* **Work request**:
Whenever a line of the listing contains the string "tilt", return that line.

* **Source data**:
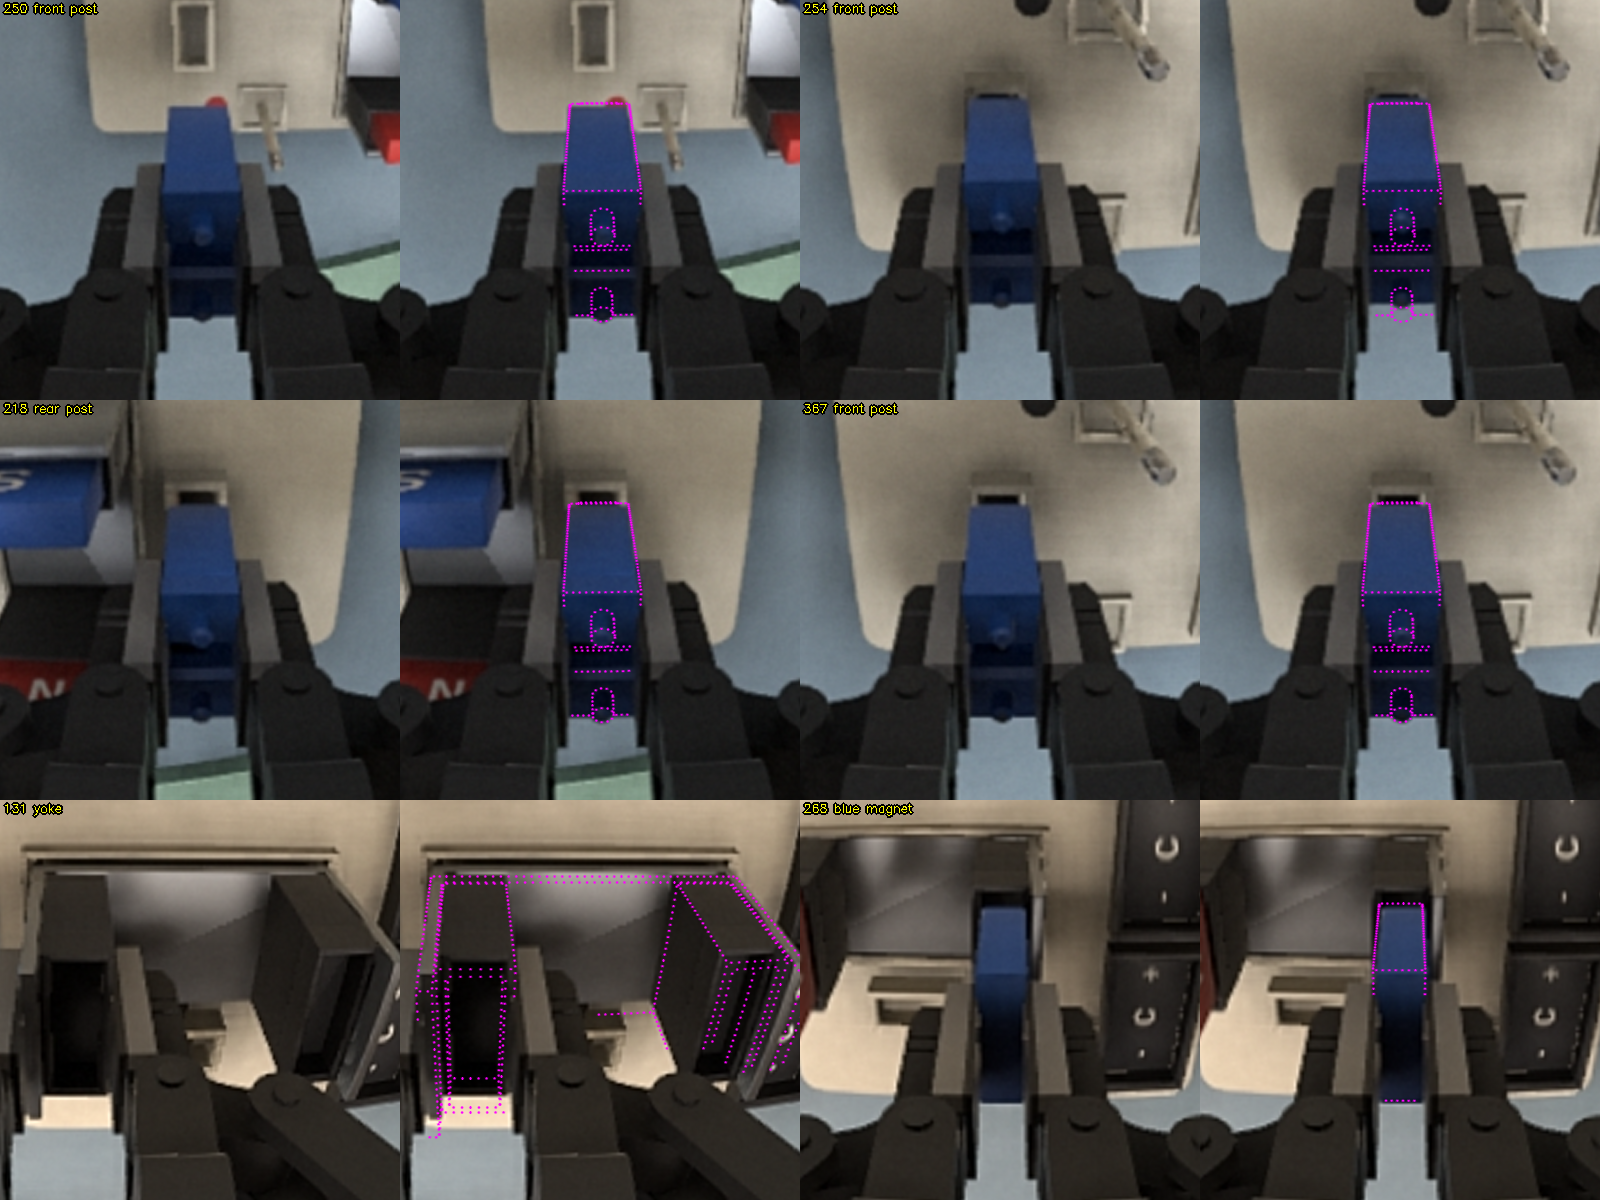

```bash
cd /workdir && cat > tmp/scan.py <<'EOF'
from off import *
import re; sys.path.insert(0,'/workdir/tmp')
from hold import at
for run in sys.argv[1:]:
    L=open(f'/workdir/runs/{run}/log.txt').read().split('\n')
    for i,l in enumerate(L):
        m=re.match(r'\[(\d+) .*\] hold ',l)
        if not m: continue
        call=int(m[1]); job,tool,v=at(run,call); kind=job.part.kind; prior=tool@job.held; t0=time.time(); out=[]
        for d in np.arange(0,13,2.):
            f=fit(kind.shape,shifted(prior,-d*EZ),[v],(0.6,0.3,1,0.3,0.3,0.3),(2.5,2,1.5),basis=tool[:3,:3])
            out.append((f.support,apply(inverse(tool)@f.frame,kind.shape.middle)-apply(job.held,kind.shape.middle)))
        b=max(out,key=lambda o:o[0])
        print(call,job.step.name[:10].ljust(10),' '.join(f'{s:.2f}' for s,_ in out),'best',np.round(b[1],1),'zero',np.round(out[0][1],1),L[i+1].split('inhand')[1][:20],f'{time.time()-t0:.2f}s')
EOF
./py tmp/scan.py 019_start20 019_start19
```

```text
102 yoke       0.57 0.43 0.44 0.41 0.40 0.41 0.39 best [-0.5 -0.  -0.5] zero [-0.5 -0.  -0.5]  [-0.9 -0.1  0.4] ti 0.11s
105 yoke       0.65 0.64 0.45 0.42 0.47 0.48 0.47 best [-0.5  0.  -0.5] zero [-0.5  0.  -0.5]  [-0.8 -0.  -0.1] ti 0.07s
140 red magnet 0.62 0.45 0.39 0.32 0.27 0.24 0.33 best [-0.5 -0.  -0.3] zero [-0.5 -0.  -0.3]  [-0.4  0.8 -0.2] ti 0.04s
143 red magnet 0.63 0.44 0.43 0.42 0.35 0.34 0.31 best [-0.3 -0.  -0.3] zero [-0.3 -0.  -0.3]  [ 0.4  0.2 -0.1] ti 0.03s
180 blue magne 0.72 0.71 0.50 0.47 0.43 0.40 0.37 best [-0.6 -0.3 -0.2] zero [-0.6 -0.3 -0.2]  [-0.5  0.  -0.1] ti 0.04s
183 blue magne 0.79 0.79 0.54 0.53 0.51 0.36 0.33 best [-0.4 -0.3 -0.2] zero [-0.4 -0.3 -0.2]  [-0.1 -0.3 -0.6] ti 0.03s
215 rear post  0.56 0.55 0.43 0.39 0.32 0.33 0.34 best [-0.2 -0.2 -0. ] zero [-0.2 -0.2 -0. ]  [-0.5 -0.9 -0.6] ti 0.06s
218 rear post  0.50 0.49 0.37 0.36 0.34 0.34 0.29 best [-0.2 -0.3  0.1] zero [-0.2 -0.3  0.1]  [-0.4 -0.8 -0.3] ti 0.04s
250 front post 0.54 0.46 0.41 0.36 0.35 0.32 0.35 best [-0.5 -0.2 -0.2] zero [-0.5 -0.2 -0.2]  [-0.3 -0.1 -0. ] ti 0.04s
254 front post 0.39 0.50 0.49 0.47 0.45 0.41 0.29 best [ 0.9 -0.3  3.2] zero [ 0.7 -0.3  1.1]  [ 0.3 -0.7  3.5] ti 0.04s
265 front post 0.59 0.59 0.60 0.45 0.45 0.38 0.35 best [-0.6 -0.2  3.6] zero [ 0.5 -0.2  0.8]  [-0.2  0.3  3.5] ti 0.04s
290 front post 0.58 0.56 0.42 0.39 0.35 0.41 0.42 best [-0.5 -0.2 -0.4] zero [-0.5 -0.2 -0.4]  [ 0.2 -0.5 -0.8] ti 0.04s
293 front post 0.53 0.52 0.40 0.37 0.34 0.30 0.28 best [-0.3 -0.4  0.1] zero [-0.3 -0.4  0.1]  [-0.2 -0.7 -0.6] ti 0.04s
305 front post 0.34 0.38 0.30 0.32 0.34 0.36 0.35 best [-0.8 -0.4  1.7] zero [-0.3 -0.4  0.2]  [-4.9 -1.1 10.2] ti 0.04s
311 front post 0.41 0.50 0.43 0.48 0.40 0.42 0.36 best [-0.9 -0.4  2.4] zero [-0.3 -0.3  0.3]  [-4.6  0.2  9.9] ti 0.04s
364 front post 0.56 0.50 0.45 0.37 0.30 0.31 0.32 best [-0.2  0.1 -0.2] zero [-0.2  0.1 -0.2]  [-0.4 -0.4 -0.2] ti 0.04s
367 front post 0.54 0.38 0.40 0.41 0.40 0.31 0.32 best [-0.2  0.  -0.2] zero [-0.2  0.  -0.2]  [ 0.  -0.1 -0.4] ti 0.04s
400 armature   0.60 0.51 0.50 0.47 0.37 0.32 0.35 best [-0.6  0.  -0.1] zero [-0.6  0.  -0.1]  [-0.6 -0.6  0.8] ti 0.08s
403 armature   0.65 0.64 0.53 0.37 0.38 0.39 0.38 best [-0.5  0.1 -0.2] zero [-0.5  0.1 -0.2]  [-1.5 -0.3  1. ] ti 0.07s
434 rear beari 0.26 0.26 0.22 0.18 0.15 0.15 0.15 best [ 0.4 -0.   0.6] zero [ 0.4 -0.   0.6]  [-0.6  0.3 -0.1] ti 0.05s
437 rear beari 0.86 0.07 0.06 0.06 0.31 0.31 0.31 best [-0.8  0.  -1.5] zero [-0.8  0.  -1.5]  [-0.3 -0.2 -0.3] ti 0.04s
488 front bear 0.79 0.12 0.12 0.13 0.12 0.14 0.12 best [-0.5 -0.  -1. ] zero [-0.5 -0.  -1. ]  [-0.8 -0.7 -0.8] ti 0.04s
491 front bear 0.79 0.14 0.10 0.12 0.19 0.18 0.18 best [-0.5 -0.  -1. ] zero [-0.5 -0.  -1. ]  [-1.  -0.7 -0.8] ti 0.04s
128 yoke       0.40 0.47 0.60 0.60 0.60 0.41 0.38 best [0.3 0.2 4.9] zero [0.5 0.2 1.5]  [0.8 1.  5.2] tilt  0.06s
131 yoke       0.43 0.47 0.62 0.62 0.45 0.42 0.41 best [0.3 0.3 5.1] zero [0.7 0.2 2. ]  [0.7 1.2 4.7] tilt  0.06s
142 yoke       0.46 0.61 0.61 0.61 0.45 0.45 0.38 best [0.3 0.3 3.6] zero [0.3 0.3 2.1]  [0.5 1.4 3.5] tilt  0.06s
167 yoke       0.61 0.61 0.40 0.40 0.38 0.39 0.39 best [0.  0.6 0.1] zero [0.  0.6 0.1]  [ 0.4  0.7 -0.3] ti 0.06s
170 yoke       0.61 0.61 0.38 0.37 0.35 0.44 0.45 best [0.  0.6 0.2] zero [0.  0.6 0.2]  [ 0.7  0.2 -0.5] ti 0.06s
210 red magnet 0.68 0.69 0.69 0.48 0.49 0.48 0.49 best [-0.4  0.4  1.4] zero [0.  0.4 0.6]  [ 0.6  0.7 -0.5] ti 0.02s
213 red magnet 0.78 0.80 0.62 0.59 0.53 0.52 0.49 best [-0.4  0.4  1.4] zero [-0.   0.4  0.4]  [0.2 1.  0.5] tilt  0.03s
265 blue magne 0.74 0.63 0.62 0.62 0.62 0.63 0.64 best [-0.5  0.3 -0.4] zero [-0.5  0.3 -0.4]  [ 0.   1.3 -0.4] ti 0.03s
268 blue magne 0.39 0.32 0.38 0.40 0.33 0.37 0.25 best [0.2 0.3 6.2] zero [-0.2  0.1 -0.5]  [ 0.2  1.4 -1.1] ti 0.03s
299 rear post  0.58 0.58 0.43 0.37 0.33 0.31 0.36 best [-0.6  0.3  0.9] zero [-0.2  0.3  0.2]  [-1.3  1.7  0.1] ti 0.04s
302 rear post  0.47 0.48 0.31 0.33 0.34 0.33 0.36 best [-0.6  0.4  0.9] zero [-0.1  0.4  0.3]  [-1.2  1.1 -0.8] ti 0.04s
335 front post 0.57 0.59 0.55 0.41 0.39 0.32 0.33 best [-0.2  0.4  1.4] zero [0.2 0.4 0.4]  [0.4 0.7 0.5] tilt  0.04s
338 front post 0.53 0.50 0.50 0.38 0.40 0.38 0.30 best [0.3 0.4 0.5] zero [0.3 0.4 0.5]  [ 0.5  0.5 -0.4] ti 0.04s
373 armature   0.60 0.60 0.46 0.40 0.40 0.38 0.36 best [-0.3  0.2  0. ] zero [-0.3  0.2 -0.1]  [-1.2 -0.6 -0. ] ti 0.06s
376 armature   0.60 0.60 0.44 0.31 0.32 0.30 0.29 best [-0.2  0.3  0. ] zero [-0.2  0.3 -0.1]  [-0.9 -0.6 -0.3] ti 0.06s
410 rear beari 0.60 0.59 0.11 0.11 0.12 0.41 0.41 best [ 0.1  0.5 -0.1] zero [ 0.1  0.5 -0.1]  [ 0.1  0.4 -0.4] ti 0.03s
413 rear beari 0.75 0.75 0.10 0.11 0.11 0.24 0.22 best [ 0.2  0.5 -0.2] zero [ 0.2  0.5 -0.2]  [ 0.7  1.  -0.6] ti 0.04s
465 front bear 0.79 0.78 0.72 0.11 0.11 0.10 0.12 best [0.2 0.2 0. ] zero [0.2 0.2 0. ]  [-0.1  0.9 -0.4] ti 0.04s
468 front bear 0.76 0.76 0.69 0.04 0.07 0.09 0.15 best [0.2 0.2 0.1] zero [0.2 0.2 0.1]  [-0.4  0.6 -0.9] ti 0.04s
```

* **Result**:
128 yoke       0.40 0.47 0.60 0.60 0.60 0.41 0.38 best [0.3 0.2 4.9] zero [0.5 0.2 1.5]  [0.8 1.  5.2] tilt  0.06s
131 yoke       0.43 0.47 0.62 0.62 0.45 0.42 0.41 best [0.3 0.3 5.1] zero [0.7 0.2 2. ]  [0.7 1.2 4.7] tilt  0.06s
142 yoke       0.46 0.61 0.61 0.61 0.45 0.45 0.38 best [0.3 0.3 3.6] zero [0.3 0.3 2.1]  [0.5 1.4 3.5] tilt  0.06s
213 red magnet 0.78 0.80 0.62 0.59 0.53 0.52 0.49 best [-0.4  0.4  1.4] zero [-0.   0.4  0.4]  [0.2 1.  0.5] tilt  0.03s
335 front post 0.57 0.59 0.55 0.41 0.39 0.32 0.33 best [-0.2  0.4  1.4] zero [0.2 0.4 0.4]  [0.4 0.7 0.5] tilt  0.04s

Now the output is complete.